O'Donnell: Fourth-and-folly -- Who's going to watch all of these summer games?
WHERE WOULD AMERICA BE without summer's whiff of spectacle?
NFL training camps.
Where would American TV be without the profitable lure of fresh sports "community?"
The whole us/them thing. Text-ready tribalism now with a legalized cup of tea.
On the most surreal Fourth of July weekend in the history of the republic, that America is being confronted with what should be mere peripheral discards during its new abnormalcy.
Cancellation appears to be heresy in the offices of commissioners Gary Bettman, Adam Silver, Roger Goodell and Rob Manfred.
The Cubs and White Sox are in home-wary July training camps.
The Bears remain on target to open practice later this month.
Credible speculation remains that the Blackhawks will close the 2019-20 season amid the wheat field soul of Edmonton.
Even the Bulls are trying to rise from an apparent missed sword by the viral matador. That rendezvous with sub-mediocrity could be occurring right here in suddenly pandemic-friendly Chicago with seven other NBA bottom-bubblers.
Steph Curry and Co. are undoubtedly champing at the bit to be sentenced to weeks in the humid haze of a West Loop plague.
It is bizarre. It is cringey. It is eerie in the thirst degree.
There is not a skybox high enough to try and make sense of it all.
It is a charade. It is Poof the Magic Dragon, an against-most-science decree by the lords of the games that America shall play through COVID-19.
The idea that all four major North American sports leagues may be playing on top of each other before summer's end means nothing.
The leagues and their electronic advertising partners are trusting some sort of salable denial that basically states, "Show it and enough will watch."
What the sum of the "enough" will be remains eminently metric-worthy.
Even for a committed sports gambler, how many adrenaline rushes can be courted in an overstuffed broadcast day?
But who's stopping to measure when TV billions are on the line?
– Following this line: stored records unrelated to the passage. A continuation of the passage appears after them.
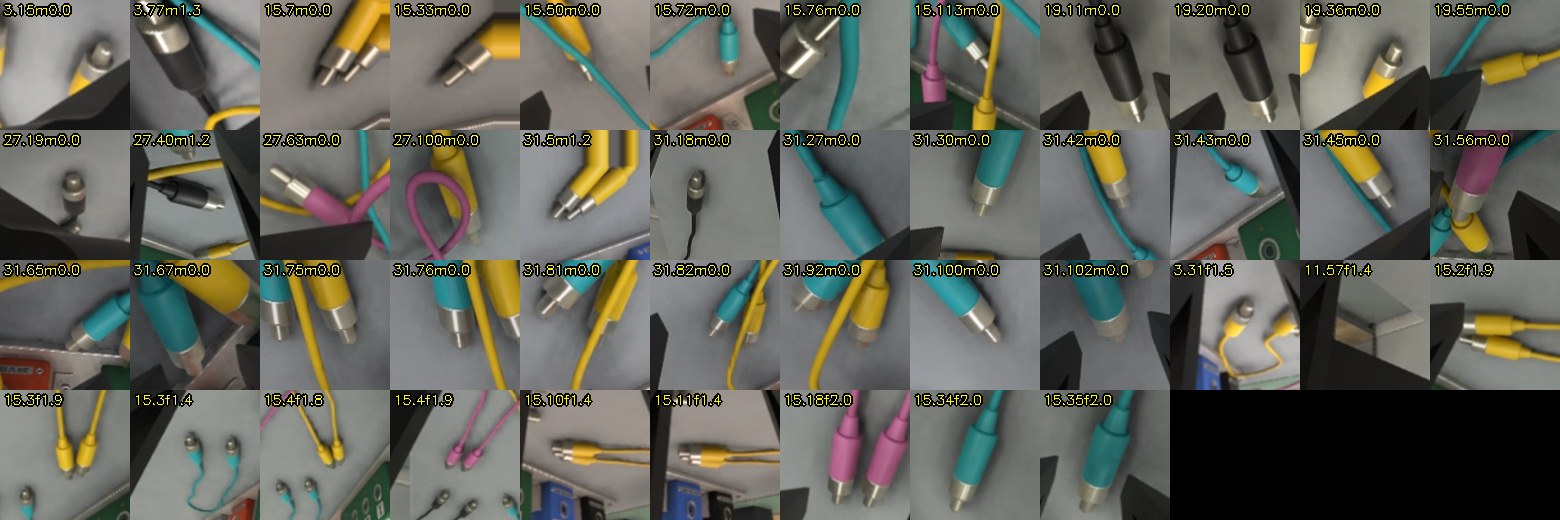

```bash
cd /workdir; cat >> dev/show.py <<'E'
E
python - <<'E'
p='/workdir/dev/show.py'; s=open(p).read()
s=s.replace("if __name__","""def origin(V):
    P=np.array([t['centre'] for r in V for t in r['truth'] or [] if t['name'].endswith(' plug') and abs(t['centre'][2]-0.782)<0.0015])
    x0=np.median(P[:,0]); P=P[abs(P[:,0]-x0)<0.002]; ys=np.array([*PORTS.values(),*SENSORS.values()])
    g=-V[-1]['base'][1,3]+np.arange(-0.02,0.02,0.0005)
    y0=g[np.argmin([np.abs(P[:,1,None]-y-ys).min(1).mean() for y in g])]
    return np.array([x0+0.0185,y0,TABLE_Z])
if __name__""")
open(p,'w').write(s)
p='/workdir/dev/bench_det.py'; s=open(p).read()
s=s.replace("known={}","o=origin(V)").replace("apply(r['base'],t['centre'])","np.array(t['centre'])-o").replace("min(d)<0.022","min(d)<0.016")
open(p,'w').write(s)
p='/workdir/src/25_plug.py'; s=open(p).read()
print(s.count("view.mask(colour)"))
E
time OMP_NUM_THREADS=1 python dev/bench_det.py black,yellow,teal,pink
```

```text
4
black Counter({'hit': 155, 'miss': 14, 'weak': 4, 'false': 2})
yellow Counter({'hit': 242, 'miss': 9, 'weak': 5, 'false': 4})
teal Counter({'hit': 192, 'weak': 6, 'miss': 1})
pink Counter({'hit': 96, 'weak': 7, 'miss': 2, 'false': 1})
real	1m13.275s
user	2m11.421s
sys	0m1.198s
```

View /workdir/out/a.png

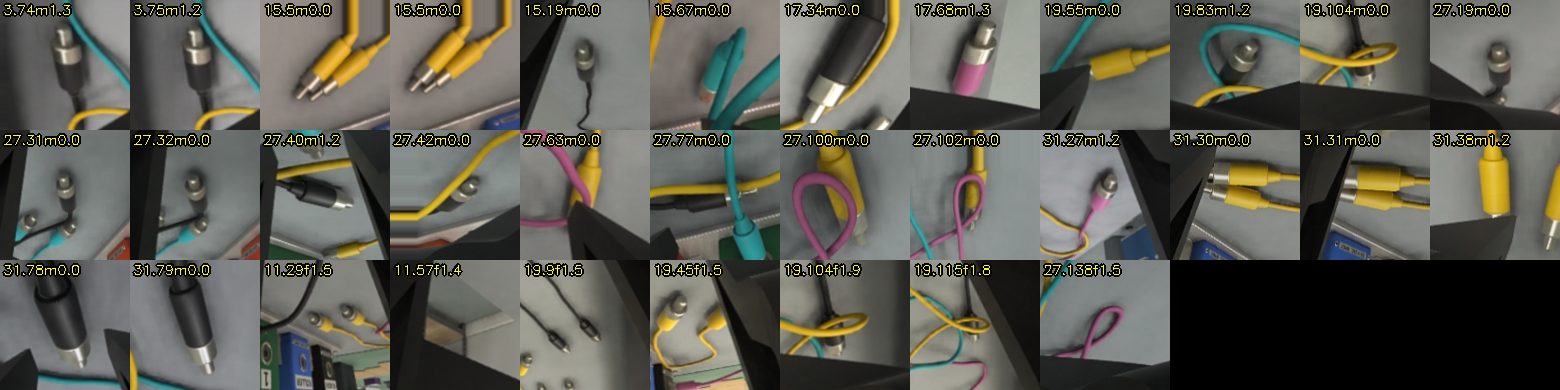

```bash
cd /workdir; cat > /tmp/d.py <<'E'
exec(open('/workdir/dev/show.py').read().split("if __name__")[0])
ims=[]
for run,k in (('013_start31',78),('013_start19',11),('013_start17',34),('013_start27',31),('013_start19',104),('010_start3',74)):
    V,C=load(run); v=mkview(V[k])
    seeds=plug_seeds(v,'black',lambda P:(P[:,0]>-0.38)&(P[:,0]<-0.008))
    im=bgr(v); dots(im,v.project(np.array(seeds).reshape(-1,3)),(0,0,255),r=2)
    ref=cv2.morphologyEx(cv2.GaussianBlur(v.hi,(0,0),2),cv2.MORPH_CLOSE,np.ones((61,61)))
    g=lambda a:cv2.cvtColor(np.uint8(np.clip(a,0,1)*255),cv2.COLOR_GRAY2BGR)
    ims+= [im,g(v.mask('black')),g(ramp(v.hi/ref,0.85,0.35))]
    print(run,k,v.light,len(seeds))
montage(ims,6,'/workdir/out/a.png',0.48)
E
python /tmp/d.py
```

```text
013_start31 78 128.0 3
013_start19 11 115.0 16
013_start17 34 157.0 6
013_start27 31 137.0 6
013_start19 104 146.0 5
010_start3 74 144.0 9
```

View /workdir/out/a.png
It is folly. It is a weak Bogart of an ill-timed communal opiate.
When the underpinnings of the first Independence Day were being considered, John Adams wrote: "It ought to be solemnized with pomp and people, with shows, games, sports, guns, bells, bonfires and illuminations."
Maybe good pal Thomas Jefferson edited out, "And death-defying big-league greed."
STREET-BEATIN': The NBA is planning to allow Turner Sports broadcasters Kevin Harlan, Ian Eagle and Brian Anderson to enter and exit "The Mickey Bubble" with no player interface to fulfill other obligations. (Harlan and Eagle have NFL commitments; Anderson is the TV voice of the Milwaukee Brewers.) ...
That disconnect between Fox Sports and the U.S. Golf Association was a blessing for all; The two went together as well as a sand wedge and a water balloon. (NBC and The Golf Channel will now televise the delayed 2020 U.S. Open from Winged Foot (N.Y.) Sept. 17-20). ...
Has any non-sycophant ever used the words "Phil Mickelson" and "genuinely likable" in the same sentence? (Ol' Toothy makes Don Johnson's David Simms in "Tin Cup" look warm and fuzzy.) ...
At least one informed radio expert insists that the remote tandem of Mike Golic Sr. and Trey Wingo has been picking up ground in "key demos" vs. Mike Mulligan and buttons-off David Haugh. (June numbers at both ESPN-AM (1000) and WSCR-AM (670) are expected to be Arctic brutal; First station to give out promotional ear muffs and mittens wins.) ...
Anthony Petrillo and lounging staff at Arlington Park have been fielding calls about tardy refunds from the postponed original Kentucky Derby date of May 2. (Just another sign of current AP inefficiency; Maybe it has something to do with "shareholder value" at Churchill Downs Inc.) ...
"I Grew Up Listening to You" -- the autobiography of innovative Bulls public-address announcer Tommy Edwards -- embodies "labor of love" (Amazon, $14.99). (His deep reverence for Larry Lujack extends to correct recall of the winters when "Super Jock" was a regular in The Eskimo Open at Buffalo Grove Golf Club and later Cog Hill.) ...
As a relic of "pandemic virtual," Jim Rose's kitchen may yet wind up in the Museum of Broadcast Communications. (Complete with old Peter Desnoes/WLS-Channel 7 coffee mugs.) ...
And perennial trainers champ Larry "High Strike" Rivelli, asked if his 100-horse stable could sweep all of the projected 240 races at Arlington's dotty 2020 meet, deadpanned, "Well ... not all 240."